Closed SeanCurtis-TRI closed 2 years ago

SeanCurtis-TRI commented 3 years ago

The file drake/bindings/pydrake/geometry_py.cc has gotten massive. So large that one user reported a 25 minute compile time. In addition, different aspects of geometry have different dependencies, and right now to compile a change in just about anything drags in dependencies and compilation for everything.

We'll follow the example given by drake/bindings/pydrake/systems/framework_py.cc and decompose the bindings into a collection of .cc files (each dedicated to some portion of the whole. In addition, we'll likewise partition the unit tests so that each binding compilation unit has a corresponding unit test (again, to facilitate more localized changes/tests).

Ultimately, we want to do this in such a way that the history of the code is preserved. So, we'll break the code out in multiple PRs. Each PR will have a commit sequence:

We'll have the following divisions will be added (one PR each, the order may be different than is shown below):

(As a footnote: due to an author SNAFU on #15860, we lost history on geometry_py.cc and geometry_test.py. #15879 sought to patch that failing by replacing geometry_py.cc with geometry_py_all.cc (and similarly for test). The patch was imperfect, but sufficient.)

jwnimmer-tri commented 3 years ago

I support this issue because the latency of any single compilation unit is important (e.g., the 25 minutes you cite above). The latency also relates to memory usage, so this will also help the build when RAM is scarce. Also because IDEs (and people!) struggle with the super long files.

... to compile a change in just about anything drags in dependencies and compilation for everything.

Note, however, that splitting up the bindings cc file will not really change how much gets rebuilt when a drake header changes, nor how much gets relinked when a drake cc file changes. Because pydrake eats all of drake's headers and object code as a single shared library dependency, any change to drake will always re-fire most all of the pydrake build actions. With this fix, though, there will be more concurrency available, so developers with lots of CPUs will see a nice reduction in long-tail build latency.
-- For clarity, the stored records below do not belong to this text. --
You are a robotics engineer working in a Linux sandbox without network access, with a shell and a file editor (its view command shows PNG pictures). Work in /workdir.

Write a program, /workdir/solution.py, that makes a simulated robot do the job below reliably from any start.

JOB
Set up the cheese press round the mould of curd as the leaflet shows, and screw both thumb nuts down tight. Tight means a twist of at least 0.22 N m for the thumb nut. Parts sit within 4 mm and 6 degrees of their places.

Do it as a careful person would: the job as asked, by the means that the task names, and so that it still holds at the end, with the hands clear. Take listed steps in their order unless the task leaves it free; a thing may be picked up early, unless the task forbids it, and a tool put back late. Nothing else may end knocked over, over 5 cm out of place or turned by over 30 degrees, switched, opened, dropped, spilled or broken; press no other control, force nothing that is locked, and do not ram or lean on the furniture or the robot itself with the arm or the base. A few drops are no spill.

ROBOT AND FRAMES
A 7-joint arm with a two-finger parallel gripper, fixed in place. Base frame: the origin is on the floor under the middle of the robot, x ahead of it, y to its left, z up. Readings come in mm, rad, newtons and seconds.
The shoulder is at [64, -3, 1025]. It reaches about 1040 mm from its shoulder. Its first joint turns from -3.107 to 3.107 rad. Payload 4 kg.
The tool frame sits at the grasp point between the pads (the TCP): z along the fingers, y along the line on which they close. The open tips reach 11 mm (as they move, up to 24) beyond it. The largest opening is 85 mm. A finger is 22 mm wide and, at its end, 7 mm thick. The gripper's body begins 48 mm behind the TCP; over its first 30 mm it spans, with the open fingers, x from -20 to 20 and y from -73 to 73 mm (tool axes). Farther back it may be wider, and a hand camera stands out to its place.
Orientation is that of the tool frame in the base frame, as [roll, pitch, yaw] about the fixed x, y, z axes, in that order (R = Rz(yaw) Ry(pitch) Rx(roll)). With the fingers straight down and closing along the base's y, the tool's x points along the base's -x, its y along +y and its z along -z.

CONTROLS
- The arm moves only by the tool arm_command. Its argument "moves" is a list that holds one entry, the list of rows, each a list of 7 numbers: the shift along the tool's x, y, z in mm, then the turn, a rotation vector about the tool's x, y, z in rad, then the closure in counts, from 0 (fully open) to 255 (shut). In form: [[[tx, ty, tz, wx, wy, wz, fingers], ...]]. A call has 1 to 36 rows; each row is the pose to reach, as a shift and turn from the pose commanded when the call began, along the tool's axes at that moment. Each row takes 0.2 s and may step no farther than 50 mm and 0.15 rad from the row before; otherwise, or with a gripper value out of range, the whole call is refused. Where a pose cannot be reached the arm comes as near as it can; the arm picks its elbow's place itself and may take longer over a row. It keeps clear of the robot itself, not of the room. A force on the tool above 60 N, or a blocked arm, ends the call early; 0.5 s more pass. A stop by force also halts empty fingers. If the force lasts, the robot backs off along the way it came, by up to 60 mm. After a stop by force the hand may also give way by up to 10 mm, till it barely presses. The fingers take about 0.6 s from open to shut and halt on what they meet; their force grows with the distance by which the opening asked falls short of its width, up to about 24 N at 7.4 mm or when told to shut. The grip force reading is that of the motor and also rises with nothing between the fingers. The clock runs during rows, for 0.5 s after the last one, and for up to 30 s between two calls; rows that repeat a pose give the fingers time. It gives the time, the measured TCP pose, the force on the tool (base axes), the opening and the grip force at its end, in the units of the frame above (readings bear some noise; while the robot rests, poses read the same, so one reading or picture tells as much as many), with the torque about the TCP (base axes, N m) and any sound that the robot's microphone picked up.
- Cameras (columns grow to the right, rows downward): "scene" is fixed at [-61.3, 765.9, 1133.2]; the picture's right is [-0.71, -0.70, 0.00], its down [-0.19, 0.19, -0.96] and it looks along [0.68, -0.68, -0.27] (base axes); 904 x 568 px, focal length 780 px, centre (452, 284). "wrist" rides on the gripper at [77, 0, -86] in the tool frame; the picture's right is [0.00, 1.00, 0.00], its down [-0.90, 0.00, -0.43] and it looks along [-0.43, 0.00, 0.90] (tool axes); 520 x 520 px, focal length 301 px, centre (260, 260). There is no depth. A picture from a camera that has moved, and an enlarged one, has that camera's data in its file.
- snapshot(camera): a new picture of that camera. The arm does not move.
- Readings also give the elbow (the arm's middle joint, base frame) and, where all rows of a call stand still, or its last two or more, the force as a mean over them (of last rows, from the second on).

SeanCurtis-TRI commented 2 years ago

On the splitting, there is concrete value beyond latency. (Although my earlier language was imprecise and implied sweeping benefits), at the very least, the decomposition means that some tests don't require MultibodyPlant bindings. Others don't require mathematical program, sensor, or analysis bindings. So, if one is working in the corner, one can work without being touched by high-latency binding code. Not as good at leaving the corresponding portions of Drake uncompiled, but I'll take everything I can get.

jwnimmer-tri commented 2 years ago

Ah yes, that's accurate -- intra-pydrake dependencies are open to improvement, and in particular multibody_tree_py.cc is one of the high-latency cc files that defeats parallelism and also really needs to be split up, similar to how geometry_py is being split up here.

SeanCurtis-TRI commented 2 years ago

I bet you can guess how eager I would be to tackle the multibody_tree_py.cc break up. ;)

jwnimmer-tri commented 2 years ago

I believe the final two PRs here have already been merged.